Mongrels raconte, à la première personne un chapitre sur deux, et à la troisième pour les autres chapitres qui sont des flashbacks, le fin de l’enfance et l’adolescence d’un jeune américain pauvre, vivant sur les routes avec son oncle et sa tante, et qui a la particularité d’être issu d’une famille de loup-garous.
 
Tout l’intérêt du roman est là, c’est de voir la vie sur les routes, entre pauvreté, petits-boulots, violence et criminalité qui caractérise ces loup-garous qui n’ont rien de désirable. Le narrateur ne peut pas se transformer, encore, c’est donc un point de vu d’enfants et d’ados qui est donnés à lire.
 
Difficile d’en dire plus car il n’y a pas à proprement parler une seule histoire dans Mongrels, mais une collection de moment montrant la vie sur la route et l’entrée dans l’âge adulte d’un enfant balloté par son oncle et sa tante d’un bout à l’autre du pays dans un road-trip qui ressemble à une fuite en avant.
 
Une lecture pas inoubliable mais sympathique quand même, fort bien rendu en livre audio.

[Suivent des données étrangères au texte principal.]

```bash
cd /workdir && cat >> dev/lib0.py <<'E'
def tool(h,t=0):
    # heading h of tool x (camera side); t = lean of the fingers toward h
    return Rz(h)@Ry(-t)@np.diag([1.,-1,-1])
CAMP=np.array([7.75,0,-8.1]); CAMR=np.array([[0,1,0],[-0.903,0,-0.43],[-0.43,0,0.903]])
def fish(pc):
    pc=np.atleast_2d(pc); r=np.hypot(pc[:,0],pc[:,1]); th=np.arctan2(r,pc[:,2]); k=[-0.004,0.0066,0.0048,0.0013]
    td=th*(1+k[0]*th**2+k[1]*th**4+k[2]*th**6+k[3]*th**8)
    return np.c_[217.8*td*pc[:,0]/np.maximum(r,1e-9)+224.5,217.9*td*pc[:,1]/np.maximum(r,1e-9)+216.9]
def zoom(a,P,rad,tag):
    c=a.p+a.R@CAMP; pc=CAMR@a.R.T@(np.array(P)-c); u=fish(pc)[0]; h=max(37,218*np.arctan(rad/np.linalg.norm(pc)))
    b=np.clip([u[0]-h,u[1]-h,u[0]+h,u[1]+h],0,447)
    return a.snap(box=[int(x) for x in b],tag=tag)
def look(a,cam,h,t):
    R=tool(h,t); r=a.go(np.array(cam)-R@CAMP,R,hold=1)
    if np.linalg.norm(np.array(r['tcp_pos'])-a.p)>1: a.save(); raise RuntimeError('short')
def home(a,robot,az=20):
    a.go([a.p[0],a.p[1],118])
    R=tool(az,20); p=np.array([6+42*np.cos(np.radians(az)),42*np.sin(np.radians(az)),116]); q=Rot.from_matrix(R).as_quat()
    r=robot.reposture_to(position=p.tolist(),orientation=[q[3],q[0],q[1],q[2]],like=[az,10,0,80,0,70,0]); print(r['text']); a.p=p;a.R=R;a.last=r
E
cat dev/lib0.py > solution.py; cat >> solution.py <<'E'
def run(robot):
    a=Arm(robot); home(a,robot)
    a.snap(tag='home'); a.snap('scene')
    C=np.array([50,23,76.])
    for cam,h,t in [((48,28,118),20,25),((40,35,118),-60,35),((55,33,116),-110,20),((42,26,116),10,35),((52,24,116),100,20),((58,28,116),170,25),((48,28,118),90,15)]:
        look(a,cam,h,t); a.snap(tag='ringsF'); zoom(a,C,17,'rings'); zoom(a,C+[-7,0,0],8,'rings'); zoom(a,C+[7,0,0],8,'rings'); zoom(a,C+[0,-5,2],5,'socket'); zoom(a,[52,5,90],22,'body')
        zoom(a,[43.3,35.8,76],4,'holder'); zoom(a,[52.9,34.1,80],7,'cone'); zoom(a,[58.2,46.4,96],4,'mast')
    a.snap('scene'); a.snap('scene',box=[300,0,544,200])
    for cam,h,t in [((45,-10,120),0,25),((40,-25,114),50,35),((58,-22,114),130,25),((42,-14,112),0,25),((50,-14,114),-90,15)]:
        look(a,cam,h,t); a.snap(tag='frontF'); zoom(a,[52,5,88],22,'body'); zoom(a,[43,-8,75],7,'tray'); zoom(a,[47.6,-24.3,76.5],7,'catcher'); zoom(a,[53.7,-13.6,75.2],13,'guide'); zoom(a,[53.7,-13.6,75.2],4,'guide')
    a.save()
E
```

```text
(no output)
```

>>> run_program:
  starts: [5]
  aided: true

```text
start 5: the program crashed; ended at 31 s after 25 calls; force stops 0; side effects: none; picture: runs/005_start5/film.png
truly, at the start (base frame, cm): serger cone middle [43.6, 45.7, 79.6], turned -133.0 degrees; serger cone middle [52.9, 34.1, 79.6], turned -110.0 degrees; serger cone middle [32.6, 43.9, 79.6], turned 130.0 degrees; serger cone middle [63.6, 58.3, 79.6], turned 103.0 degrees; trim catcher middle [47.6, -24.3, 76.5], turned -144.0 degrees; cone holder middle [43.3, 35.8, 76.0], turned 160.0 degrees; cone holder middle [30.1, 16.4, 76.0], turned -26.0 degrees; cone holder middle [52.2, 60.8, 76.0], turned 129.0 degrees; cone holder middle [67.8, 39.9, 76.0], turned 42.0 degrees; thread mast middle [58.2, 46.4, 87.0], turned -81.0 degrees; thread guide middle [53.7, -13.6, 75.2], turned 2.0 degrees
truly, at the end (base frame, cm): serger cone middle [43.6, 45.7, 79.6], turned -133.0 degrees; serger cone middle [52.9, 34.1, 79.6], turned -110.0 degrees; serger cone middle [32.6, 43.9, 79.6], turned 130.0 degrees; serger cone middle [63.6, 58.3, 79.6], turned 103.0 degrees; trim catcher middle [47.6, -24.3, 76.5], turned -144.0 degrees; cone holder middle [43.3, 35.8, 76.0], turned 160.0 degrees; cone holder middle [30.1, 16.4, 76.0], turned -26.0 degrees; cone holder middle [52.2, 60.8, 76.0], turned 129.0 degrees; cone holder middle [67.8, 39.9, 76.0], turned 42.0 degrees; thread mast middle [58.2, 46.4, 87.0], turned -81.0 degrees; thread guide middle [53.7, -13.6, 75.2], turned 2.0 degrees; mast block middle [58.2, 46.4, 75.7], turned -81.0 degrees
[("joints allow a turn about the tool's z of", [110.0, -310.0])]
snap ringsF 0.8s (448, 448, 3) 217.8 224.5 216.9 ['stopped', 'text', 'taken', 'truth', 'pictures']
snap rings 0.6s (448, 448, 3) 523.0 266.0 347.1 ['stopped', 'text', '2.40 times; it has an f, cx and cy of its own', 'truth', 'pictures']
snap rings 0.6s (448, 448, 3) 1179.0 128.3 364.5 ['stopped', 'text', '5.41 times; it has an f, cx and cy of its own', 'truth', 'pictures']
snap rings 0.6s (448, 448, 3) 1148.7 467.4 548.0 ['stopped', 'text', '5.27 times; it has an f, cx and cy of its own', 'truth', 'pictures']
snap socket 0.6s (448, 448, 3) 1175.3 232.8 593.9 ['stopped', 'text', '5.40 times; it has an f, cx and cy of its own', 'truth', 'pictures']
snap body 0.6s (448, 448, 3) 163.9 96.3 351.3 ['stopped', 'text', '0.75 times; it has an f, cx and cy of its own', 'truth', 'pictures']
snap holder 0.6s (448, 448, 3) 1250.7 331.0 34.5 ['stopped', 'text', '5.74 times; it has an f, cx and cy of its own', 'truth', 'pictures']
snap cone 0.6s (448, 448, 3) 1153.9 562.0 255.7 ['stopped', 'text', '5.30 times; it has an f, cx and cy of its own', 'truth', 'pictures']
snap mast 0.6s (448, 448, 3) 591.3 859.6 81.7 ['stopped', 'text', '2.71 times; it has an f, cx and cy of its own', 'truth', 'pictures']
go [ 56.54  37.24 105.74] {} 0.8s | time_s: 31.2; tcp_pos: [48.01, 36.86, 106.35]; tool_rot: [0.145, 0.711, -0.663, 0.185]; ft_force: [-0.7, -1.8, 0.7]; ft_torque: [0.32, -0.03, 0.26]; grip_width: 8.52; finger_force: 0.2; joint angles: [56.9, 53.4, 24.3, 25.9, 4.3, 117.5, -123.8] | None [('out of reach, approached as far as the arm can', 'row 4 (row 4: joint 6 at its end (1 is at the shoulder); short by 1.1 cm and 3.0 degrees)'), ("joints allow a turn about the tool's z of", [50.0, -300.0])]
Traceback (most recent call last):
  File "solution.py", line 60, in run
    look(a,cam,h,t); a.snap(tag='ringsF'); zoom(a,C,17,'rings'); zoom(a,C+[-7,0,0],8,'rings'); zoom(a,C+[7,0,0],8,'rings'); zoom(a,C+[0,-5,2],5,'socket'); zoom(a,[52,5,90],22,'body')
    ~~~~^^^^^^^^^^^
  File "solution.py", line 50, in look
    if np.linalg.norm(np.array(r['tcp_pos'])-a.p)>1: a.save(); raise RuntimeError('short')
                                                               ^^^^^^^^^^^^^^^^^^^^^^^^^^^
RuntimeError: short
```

La voie des oracles : Aylus

Troisième, et dernier, tome de la série de La voie des Oracles, Aylus est un très bon roman qui termine la série de manière très intéressante en y ajoutant une touche sombre bienvenue.
 
En dire plus sans révéler la conclusion du volume précédent est impossible; donc amis lecteurs si tu ne veux pas en savoir plus arrête ici ta lecture !
 
Le troisième tome revient sur à l’époque de premier tome en présentant les versions alternatives des différents personnage dans la nouvelle réalité créée par Thya. Aylus devenu Empereur a banni la religion chrétienne et redonné une nouvelle vigueur aux cultes antiques. Il dirige l’Empire romain depuis Rome avec une cohorte d’oracles et de devins qui l’aide à prendre les bonnes décisions.
 
C’est une version dystopique de Rome qui est présenté ici, où une personne peut-être arrêtée car les devins ont prédis qu’elle commettra un crime, où les besoins du peuple ne sont pris en compte que si le Futur indique que cela en vaut la peine. Rome est redevenu puissante mais au pris de la misère de la masse.
 
Dans ce contexte les différents personnages de la série sont différents mais toujours au centre de l’intrigue : Thya la jeune est envoyée par l’Oracle brulée (Thya « la vielle ») sur le chemin permettant de rétablir le véritable destin du monde. C’est une conclusion où les Dieux prennent part à la lutte et où de grands conflits de profile à l’horizon qu’Estelle Faye propose.
 
 La série de La voie des Oracles fait partie du haut du panier de la Fantasy française actuel.